To be sure, despite encouraging news, 2012 is no kind of breakout year for the U.S. economy. This will never be a repeat of the 1960s, when recession was followed by a drop in unemployment to below four percent, or even the 1990s, when recession in the early Clinton years was followed by eight straight years of falling unemployment.

Wobbly confidence

Consumers lead the charge in those economic breakouts, spending with confidence due to job security, rising housing prices, and future income gains. That’s not the case in 2012.

Yes, manufacturing employs nearly 12 million workers directly and almost seven million in support services. That’s a lot of hard hats, safety glasses, FR garments, steel-toe boots, gloves and earplugs. A lift-off in construction activity would add to the sales of hi-viz clothing, heat stress products, and other PPE.

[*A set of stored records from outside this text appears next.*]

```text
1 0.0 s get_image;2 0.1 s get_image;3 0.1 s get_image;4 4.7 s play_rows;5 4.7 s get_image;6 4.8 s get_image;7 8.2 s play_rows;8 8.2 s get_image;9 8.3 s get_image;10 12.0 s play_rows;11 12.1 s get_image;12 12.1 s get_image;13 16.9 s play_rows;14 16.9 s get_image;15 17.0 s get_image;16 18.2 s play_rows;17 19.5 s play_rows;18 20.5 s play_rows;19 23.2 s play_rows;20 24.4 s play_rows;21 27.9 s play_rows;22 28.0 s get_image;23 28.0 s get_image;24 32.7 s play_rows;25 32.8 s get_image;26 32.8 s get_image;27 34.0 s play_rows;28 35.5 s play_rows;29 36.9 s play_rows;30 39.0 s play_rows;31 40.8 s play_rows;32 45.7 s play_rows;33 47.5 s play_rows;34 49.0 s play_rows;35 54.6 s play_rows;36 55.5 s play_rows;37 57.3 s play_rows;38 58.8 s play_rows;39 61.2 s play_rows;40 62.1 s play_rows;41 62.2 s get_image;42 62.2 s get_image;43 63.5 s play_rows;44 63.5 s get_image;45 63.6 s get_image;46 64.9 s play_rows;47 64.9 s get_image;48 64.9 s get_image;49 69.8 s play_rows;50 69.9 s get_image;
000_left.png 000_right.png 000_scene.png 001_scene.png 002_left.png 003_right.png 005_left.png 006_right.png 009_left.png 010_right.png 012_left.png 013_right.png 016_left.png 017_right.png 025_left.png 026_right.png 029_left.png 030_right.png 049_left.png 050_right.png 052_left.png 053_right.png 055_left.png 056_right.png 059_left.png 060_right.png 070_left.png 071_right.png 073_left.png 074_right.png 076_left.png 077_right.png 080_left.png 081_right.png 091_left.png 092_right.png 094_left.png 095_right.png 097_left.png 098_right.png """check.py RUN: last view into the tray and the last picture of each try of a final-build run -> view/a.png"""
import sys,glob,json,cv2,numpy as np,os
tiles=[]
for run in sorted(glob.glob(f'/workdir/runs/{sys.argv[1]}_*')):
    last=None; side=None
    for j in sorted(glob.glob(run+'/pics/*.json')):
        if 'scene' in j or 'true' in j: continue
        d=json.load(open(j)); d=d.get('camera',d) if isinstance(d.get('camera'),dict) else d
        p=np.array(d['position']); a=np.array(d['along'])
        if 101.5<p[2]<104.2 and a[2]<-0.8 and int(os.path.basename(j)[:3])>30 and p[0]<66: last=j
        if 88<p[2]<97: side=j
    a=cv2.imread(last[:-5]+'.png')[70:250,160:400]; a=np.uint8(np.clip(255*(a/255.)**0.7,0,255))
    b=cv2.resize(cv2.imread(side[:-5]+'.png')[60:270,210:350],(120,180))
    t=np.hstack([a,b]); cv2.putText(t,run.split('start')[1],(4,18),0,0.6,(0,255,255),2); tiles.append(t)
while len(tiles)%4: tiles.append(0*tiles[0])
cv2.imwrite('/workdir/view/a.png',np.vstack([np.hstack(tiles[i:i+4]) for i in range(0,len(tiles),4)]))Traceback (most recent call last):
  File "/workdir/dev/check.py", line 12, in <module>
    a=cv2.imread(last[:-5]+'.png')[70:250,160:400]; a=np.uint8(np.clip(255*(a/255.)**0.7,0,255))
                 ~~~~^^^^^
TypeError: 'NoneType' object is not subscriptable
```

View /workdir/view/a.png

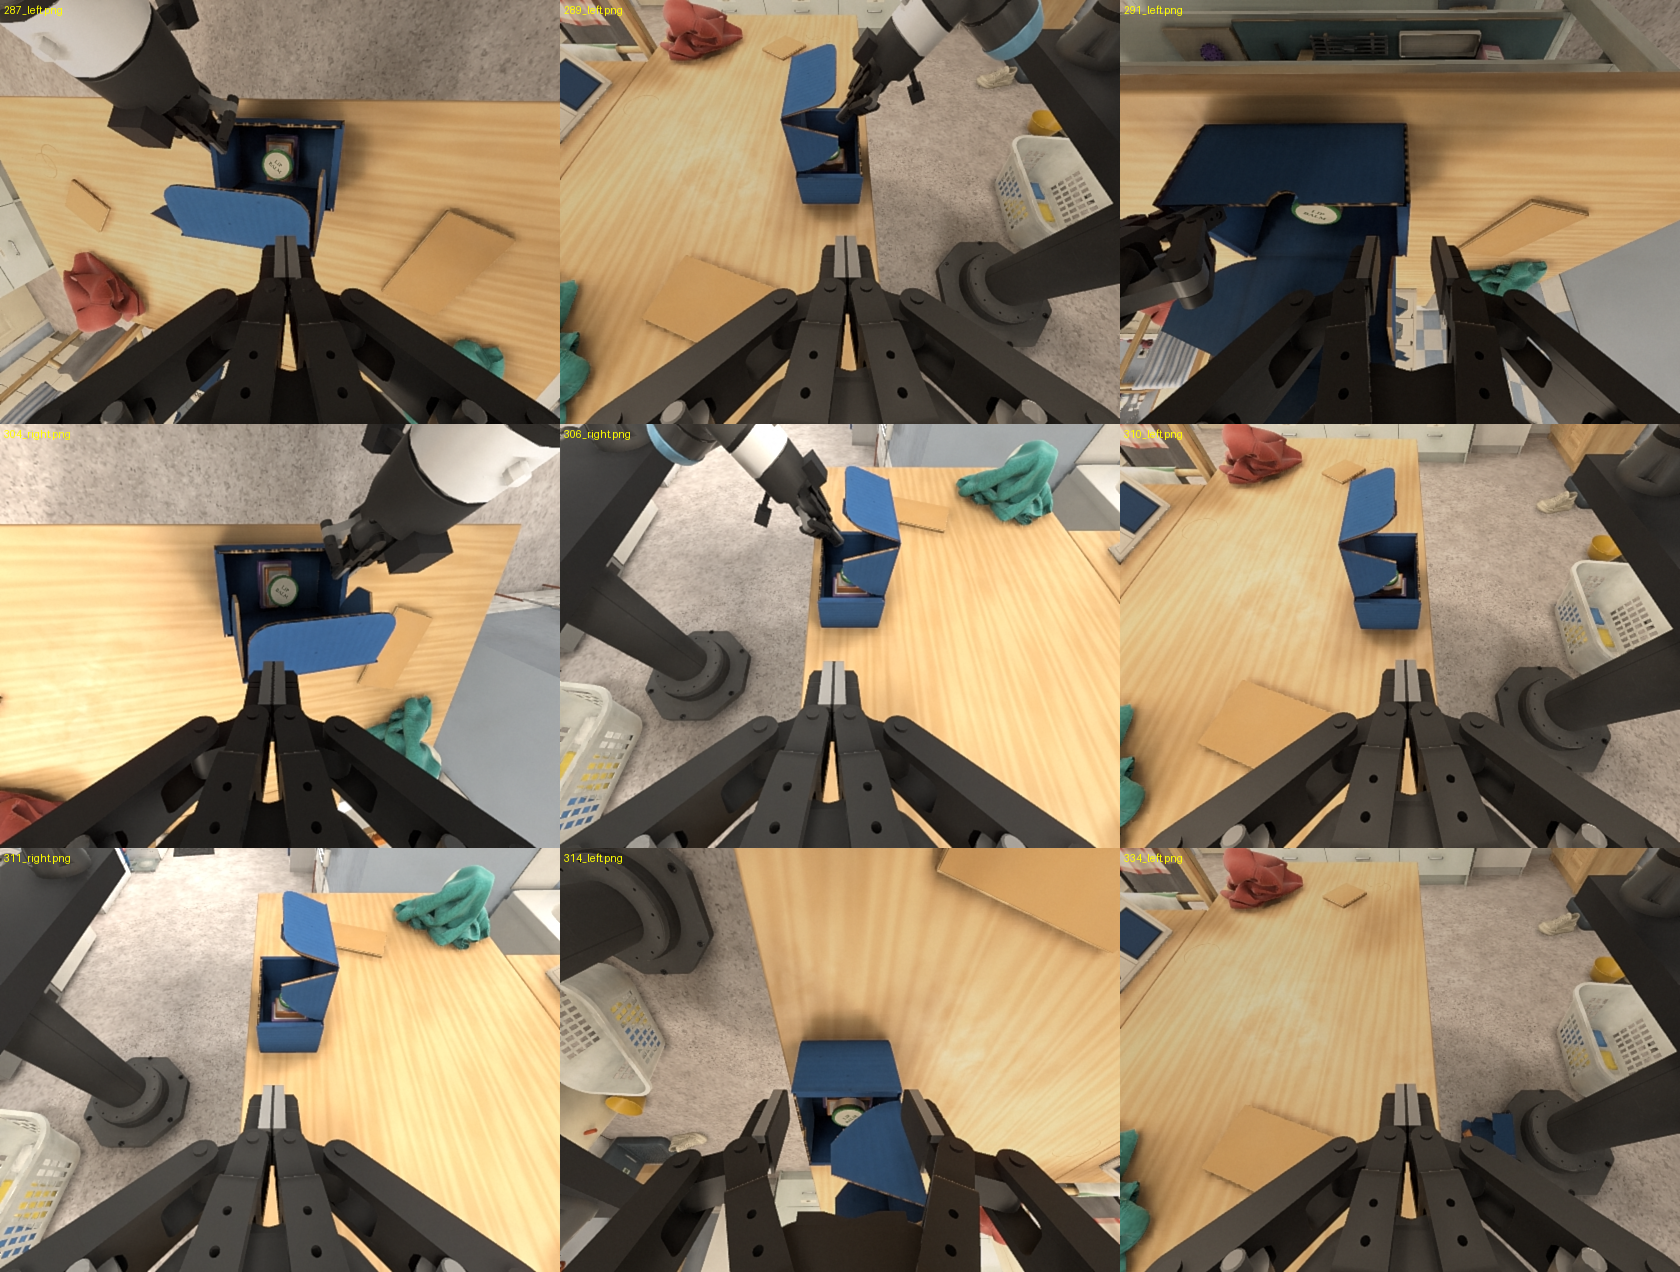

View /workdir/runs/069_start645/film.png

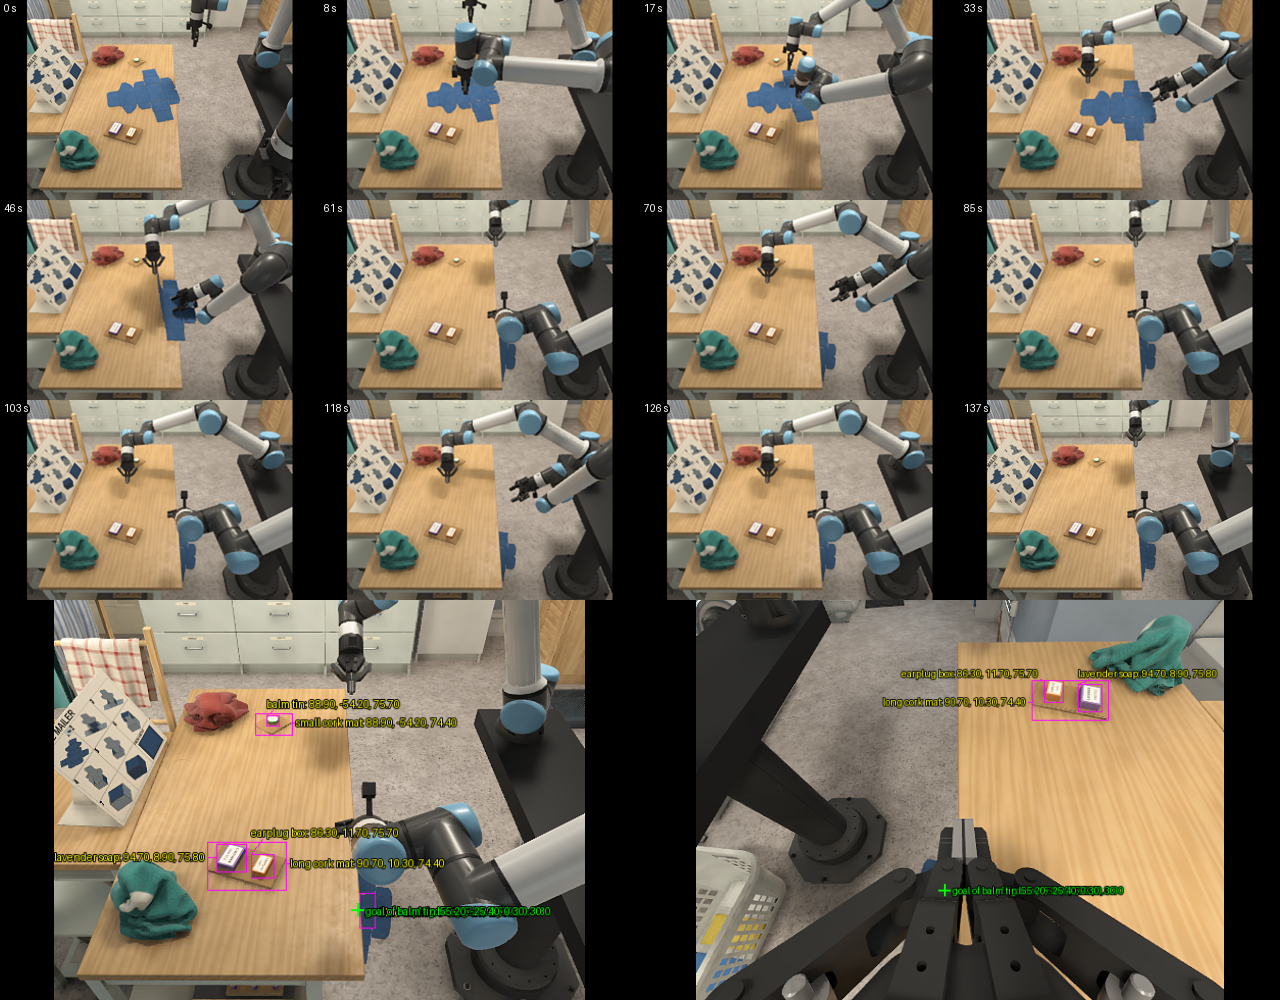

But who’s confident enough to build a new home, a second home, an apartment complex, hotels, or new office space? The average working class American hasn’t gotten a raise since the 1970s, according to Time magazine. The credit-spending tsunami has long since receded. There are good jobs at the top and plenty at the bottom, but not enough in the middle. Consumers still constrained by flat incomes and credit limits are beginning to come back to Best Buy and Lowe’s, but they’re not spending like they have an ATM in the basement.

Safety manufacturers and distributors will pine for the old days (pre-2007), live fairly comfortably with the current times, and grin and bear it until new  housing starts, infrastructure rebuilding, and overall construction comes alive again.